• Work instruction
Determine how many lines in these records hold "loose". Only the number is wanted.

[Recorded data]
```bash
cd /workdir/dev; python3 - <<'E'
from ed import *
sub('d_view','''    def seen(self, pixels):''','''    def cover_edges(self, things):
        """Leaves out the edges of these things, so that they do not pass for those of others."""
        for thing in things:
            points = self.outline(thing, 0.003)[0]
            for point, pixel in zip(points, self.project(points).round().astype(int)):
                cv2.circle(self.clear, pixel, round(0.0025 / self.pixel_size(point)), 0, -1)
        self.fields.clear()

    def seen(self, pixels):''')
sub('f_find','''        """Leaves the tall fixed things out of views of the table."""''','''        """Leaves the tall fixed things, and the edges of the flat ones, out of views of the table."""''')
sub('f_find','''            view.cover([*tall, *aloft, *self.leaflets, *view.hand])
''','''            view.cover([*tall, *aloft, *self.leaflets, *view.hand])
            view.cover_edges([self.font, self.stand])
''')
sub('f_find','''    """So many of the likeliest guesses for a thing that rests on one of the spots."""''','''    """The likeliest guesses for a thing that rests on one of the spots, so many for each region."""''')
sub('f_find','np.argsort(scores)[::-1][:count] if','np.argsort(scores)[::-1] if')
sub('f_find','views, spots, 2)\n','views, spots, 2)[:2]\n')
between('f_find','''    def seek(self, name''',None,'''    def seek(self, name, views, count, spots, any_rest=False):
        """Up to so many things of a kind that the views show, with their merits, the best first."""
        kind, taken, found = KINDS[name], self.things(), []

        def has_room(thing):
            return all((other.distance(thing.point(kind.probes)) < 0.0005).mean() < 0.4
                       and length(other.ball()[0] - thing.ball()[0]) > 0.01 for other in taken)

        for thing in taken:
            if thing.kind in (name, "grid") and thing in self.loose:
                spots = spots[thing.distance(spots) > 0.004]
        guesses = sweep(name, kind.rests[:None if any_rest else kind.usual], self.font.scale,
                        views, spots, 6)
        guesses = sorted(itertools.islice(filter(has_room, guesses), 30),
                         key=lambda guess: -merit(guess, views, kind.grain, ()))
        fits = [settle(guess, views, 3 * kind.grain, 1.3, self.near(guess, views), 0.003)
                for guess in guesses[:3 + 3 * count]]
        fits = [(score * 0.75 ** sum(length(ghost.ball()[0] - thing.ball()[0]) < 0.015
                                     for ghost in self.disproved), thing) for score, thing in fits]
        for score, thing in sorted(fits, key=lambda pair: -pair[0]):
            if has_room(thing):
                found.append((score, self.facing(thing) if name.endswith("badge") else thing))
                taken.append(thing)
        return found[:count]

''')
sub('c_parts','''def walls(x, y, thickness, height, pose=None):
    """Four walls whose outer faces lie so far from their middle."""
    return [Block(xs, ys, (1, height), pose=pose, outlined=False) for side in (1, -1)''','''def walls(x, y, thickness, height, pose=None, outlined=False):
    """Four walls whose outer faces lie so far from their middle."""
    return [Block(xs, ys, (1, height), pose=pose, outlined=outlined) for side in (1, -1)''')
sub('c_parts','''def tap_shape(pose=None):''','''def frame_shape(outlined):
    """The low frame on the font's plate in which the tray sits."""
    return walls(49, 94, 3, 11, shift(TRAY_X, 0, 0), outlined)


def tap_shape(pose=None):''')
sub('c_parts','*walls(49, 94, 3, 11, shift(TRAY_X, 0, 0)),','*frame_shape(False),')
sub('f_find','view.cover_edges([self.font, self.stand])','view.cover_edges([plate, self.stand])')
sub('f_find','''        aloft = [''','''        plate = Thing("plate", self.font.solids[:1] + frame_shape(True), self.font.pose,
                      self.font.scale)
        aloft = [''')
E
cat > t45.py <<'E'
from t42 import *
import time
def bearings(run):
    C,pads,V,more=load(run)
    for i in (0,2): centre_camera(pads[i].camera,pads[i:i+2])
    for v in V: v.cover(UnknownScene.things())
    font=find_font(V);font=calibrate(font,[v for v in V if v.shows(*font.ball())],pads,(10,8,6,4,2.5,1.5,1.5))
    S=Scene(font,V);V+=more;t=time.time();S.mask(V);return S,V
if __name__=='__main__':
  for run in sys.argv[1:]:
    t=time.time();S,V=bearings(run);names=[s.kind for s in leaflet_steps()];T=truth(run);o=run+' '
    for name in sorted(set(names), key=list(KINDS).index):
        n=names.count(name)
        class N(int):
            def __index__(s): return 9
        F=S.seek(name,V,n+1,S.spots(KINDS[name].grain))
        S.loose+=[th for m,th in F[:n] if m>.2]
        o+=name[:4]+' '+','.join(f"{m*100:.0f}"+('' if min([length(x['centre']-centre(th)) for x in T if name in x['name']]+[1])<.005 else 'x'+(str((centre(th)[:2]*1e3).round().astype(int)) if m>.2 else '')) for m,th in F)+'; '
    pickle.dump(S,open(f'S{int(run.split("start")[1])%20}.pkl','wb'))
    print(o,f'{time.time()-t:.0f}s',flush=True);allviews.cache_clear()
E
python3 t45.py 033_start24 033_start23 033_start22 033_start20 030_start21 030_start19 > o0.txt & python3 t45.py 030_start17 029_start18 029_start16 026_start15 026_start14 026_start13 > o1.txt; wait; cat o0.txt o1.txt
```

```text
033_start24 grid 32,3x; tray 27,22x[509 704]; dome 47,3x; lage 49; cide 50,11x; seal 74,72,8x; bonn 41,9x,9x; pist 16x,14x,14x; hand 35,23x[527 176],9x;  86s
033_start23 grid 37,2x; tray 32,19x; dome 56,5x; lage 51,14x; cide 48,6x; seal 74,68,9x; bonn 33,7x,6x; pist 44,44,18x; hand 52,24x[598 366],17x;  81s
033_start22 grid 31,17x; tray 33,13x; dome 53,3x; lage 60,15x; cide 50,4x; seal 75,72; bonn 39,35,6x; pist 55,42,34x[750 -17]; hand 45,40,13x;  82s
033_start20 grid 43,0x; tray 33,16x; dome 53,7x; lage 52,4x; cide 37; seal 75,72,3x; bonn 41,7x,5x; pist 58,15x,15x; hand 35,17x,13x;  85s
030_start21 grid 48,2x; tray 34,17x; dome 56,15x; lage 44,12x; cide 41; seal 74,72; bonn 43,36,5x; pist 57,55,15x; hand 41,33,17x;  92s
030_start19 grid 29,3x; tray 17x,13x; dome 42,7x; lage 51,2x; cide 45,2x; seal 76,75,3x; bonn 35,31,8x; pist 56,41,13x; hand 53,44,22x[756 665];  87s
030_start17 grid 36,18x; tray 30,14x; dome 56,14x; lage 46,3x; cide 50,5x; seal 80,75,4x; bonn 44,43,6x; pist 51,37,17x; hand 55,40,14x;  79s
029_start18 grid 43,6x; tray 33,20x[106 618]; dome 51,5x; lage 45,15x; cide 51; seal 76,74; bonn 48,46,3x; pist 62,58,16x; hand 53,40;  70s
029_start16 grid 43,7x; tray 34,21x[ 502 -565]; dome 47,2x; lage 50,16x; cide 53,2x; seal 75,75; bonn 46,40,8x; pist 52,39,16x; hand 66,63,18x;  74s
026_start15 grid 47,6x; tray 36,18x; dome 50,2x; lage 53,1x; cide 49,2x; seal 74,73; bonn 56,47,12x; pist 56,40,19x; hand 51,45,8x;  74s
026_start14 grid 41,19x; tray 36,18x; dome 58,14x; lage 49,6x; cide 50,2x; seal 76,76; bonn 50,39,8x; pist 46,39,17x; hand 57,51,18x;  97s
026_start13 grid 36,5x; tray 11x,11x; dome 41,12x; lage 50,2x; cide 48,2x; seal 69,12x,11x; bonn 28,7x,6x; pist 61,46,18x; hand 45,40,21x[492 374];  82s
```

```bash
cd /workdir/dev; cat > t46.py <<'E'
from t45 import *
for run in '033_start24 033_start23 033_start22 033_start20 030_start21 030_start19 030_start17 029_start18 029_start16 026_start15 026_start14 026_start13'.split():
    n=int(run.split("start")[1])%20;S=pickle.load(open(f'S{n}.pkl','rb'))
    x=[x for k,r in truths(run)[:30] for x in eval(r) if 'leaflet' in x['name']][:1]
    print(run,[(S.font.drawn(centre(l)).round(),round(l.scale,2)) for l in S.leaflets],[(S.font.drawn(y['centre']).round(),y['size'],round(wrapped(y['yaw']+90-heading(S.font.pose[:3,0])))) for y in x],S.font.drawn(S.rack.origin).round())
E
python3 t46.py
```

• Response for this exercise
2